Part 3: Unicorn Hunting

VA Smalltalk has been around a long time, and contains the fruits of the labours of at least three companies and countless individual contributors.  This is good in that there’s almost certainly a way to accomplish something you want to do, but bad in that the details may have been lost in the mists of time.  The file abt.cnf is a perfect example of this.

If you haven’t already, go ahead and search ‘abt.cnf’ on Google; we’ll wait for you.  When you’re done, please remember to brush off the dust and cobwebs before resuming.  If you’re the contrary sort that decided to try Bing, you probably found no useful information either.  Generally, you’re more likely to find credible pictures of mythical creatures than details on abt.cnf.

A word of warning for Windows users before we continue on: The ‘.cnf’ extension  has special meaning to Windows – it indicates a speed dial file.  No matter what your Explorer settings are, Windows will protect you from seeing the dreaded ‘.cnf’ extension and you’ll need to jump through some hoops to be able to edit the file. (This is true of Windows XP.  Your mileage may vary with other versions).

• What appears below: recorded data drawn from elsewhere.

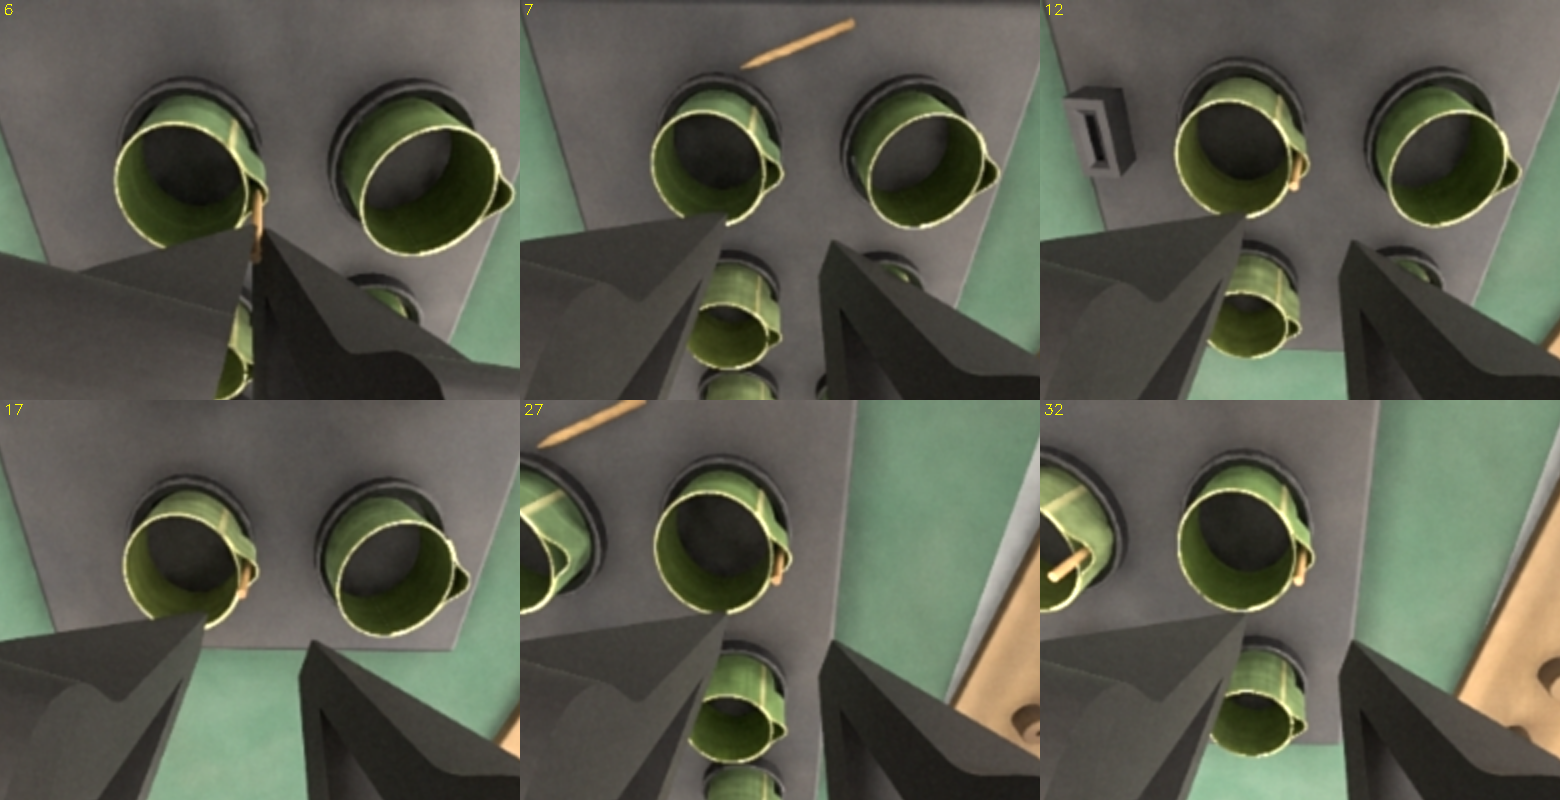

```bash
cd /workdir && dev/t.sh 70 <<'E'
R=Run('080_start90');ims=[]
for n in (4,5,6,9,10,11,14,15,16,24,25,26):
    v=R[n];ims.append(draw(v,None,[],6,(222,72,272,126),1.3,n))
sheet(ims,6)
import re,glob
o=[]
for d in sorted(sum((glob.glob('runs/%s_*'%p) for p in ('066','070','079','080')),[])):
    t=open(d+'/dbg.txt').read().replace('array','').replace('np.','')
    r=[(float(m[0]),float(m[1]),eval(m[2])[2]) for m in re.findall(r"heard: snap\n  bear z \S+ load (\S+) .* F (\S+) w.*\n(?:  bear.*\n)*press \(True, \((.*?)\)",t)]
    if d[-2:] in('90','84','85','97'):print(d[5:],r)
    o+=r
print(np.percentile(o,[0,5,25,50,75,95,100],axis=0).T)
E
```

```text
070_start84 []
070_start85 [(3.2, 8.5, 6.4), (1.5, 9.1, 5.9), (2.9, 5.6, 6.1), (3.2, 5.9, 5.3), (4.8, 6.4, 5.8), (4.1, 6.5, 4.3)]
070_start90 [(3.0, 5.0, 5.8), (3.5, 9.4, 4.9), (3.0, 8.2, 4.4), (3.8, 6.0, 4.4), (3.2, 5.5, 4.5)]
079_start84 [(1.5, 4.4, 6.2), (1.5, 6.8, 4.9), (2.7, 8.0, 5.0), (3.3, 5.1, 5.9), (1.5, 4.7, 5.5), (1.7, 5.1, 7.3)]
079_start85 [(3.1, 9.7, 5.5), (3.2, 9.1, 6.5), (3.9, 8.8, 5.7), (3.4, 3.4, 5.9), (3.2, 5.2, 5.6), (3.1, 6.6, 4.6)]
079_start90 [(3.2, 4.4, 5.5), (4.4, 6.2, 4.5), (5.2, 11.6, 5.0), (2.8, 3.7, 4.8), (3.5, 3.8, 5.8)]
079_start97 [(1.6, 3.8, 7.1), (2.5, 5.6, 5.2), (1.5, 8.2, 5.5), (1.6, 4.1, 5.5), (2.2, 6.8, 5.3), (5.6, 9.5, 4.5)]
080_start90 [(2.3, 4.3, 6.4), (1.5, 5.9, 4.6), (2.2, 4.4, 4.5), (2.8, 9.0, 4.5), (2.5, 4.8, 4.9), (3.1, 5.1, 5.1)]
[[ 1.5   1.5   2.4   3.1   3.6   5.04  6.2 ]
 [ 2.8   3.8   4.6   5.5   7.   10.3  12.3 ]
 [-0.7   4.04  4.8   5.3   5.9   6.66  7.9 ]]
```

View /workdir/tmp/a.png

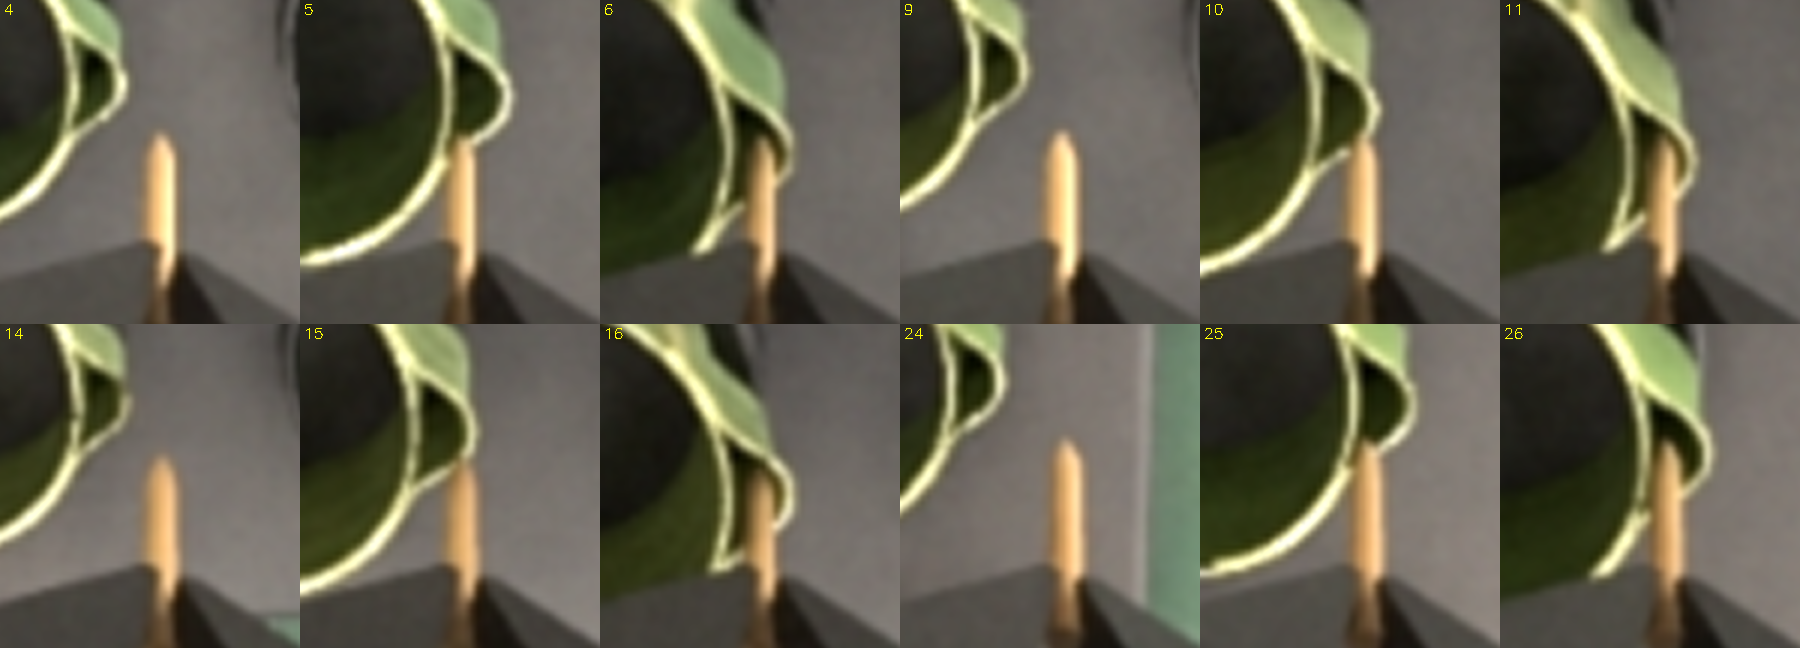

As it turns out, abt.cnf is meant to hold Smalltalk code that will be executed as part of the image startup.  The name abt.cnf  can be changed in the Preferences window, but if you’re starting with a virgin image, you’re stuck with abt.cnf.  It’s also important to remember that the code in this file is executed every time the image is started so if you’re starting the same image multiple times in the same directory you either need to make sure that the code is idempotent (Thanks, John!), or change the name looked for by the image. My solution to this is to move any image I save to a new directory.

If you haven’t already, you might want install and load the config map ‘Abt Image Startup’ from  Navigating to the class methods of the class AbtStartupApp, you’ll find the method #setUpEnvironment.  Executing this method (there’s code in the comment you can highlight and execute) will give you an abt.cnf file. We’ll dissect its contents next time.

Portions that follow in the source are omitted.